Millileri tetikleyen işte o sihirli eller
23 Haziran 2008 08:28
Haber 7
Son saniye golüyle kaderi değişen Türkiye Hırvatistan maçından objektiflere yansıyan birkaç kare resim ders çıkarılması gereken çok sayıda mesaj içeriyor.
yazaramesaj@gmail.com
Millileri tetikleyen işte o sihirli eller
Son saniye golüyle kaderi değişen Türkiye Hırvatistan maçından objektiflere yansıyan birkaç kare resmin zihinlerde yaptığı çağrışıma, tarihten bir örnek eşliğinde fotoğraf analizi şeklinde temas etmek istiyorum.
Şuradan başlayalım…
Düşmanın tamamen imhasıyla sonuçlanan Türk tarihinin en önemli meydan savaşlarından birinin mutfaktaki aşçılar sayesinde kazanıldığını biliyor muydunuz?
Haçova Meydan Muharebesi’nden söz ediyorum.
Tarihlerden 15 Ekim 1596… Yani tam 412 sene öncesi.
Osmanlı Ordusu 15 Ekim 1596 günü Haçova'da (bugünkü adıyla Mezőkeresztes) Avrupa müşterek ordusuyla karşılaştı. Bu orduda Avusturya ve Erdel (Romanya -Macaristan) kuvvetlerinin yanı sıra Alman, İspanyol, Fransız, Çek ve Leh kuvvetleri de vardı.
Bahsi geçen tarihte Avrupa kuvvetleri ile yapılan savaşta Osmanlı birlikleri düşman birliklerinin ani ve yoğun tüfek atışına maruz kaldı ve Yeniçeriler çok sayıda kayıp verdi. Savaş kaybedilmek üzereydi. Padişah III. Mehmet savaş meydanından geri çekildi. Bu durum ordunun moralini daha da bozdu. Nitekim düşman birlikleri ordugâhı zapt etti.
Padişahın bulunduğu merkez kısmı kuşatıldı. Düşman askerleri arkadaki Türk cephaneliğini ele geçirmiş ***iften önünde dans ediyordu.
Kader anı…
Düşmanın mutfak çadırına kadar girdiğini gören aşçılar ellerine ne geçirebildilerse düşman askerinin üzerine saldırdılar. Aşçıların bu gayretini gören seyisler, deveciler, katırcılar, karakollukçu denilen hademe grubu çadırları zapt eden düşman üzerine kazma, kürek, balta ve odun gibi şeylerle hücuma geçti.
Bu görüntü Padişah III. Mehmet’i de ateşledi. O güne kadar hiçbir padişahın yapmadığı bir işi yaptı ve orduya moral olsun diye muharebe alanlarına götürülen Peygamber Efendimizin Hırka-i Şerif’ini sırtına geçirdi ve eline mızrağını aldığı gibi atın üzerinde düşmana saldırdı.

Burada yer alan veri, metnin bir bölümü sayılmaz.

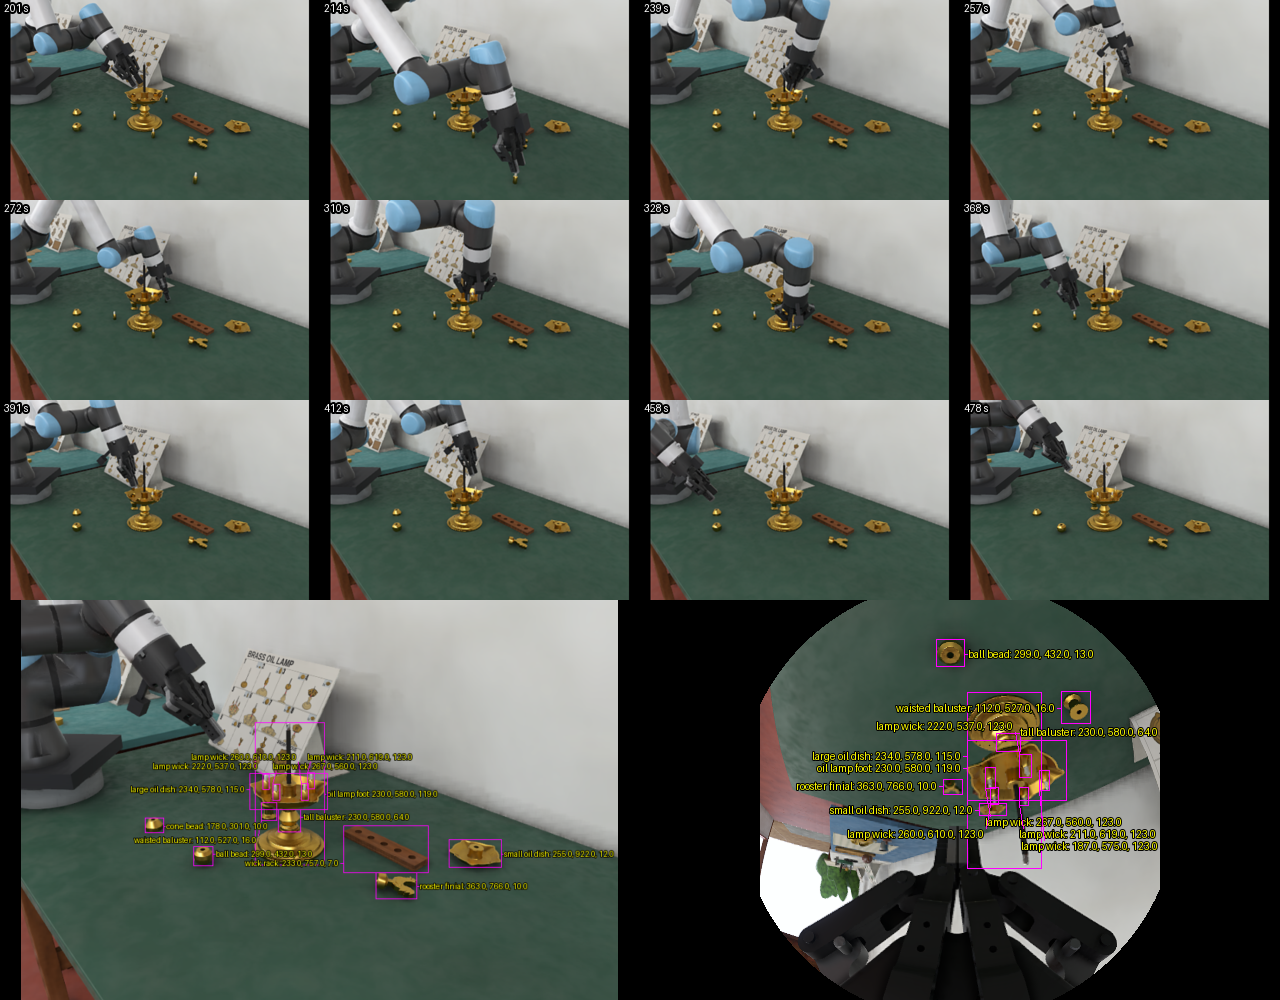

Savaşın kaderi birden değişti. Kosova Savaşı’ndan sonraki en büyük meydan savaşı kazanıldı.
Düşman bataklıkta imha edildi. En güzel Alman toplarının yüzde doksan beşi ele geçti.
Bravo Tuncay ve Hamit’e…
Burada sözünü etmek istediğim konu ne sadece başlı başına bir savaş anekdotu aktarmaktır, ne de altı üstü bir oyun olan bir maçtan söz etmektir. Niyetim, insan varlığını etkileyen ve tetikleyen kritik eşiklere temas etmektir.
Hırvatistan maçından objektiflere yansıyan ilk resimde de gördüğünüz gibi, Viyana’daki maçta 119’uncu dakikada yediğimiz golden sonra takım adeta çöktü. Goldeki hatasını fark eden kaleci Rüştü hemen toparlanarak yerden kalkamayan arkadaşlarına “haydi gidin” seslendi.
İkinci resimde de gördüğünüz gibi, moralsizlikten adeta kolu kanadı kırılmış ve yere serilmiş arkadaşlarına Hamit sihirli dokunuşlar yaparak onları canlandırdı. Eliyle tutup kaldırdı.
Çek maçının da kahramanlarından olan Tuncay, resimde de görüldüğü gibi, bir yandan arkadaşlarına daha maç bitmedi, “haydi, haydi kalkın” diye seslenirken, öbür yandan da ellerini birbirine çırparak arkadaşlarının kendisine gelmesini sağladı.
İşte kaleci Rüştü’nün uzun vuruşunun ardından topun Semih’in önüne düşmesi ve nefis vuruşuyla gol olmasıyla sonuçlanan o kritik saniyelerde takımın içinde bulunduğu haleti ruhiye buydu. Nerden nereye… 1 dakikada sadece maçın kaderi değil, dünyanın spor gündemi değişti.
Atalarımız teşbihte (benzetmede) hata olmaz derler. İlk golden sonra bizim futbolcularımızın içine düştüğü çöküntüyü yansıtan resimle, sadece 1 dakika sonra attığımız golden sonra Hırvat oyuncuların içine düştüğü aynı durum bana, Haçova Savaşı’nın iki karesini hatırlattı. Kimi zaman kitleleri tetikleyen tarihi dokunuşlara ihtiyaç oluyor ve adeta ölü toprağı serilmiş gibi etkisizleşen varlıkların yeniden hayat bulmasına neden olabiliyor.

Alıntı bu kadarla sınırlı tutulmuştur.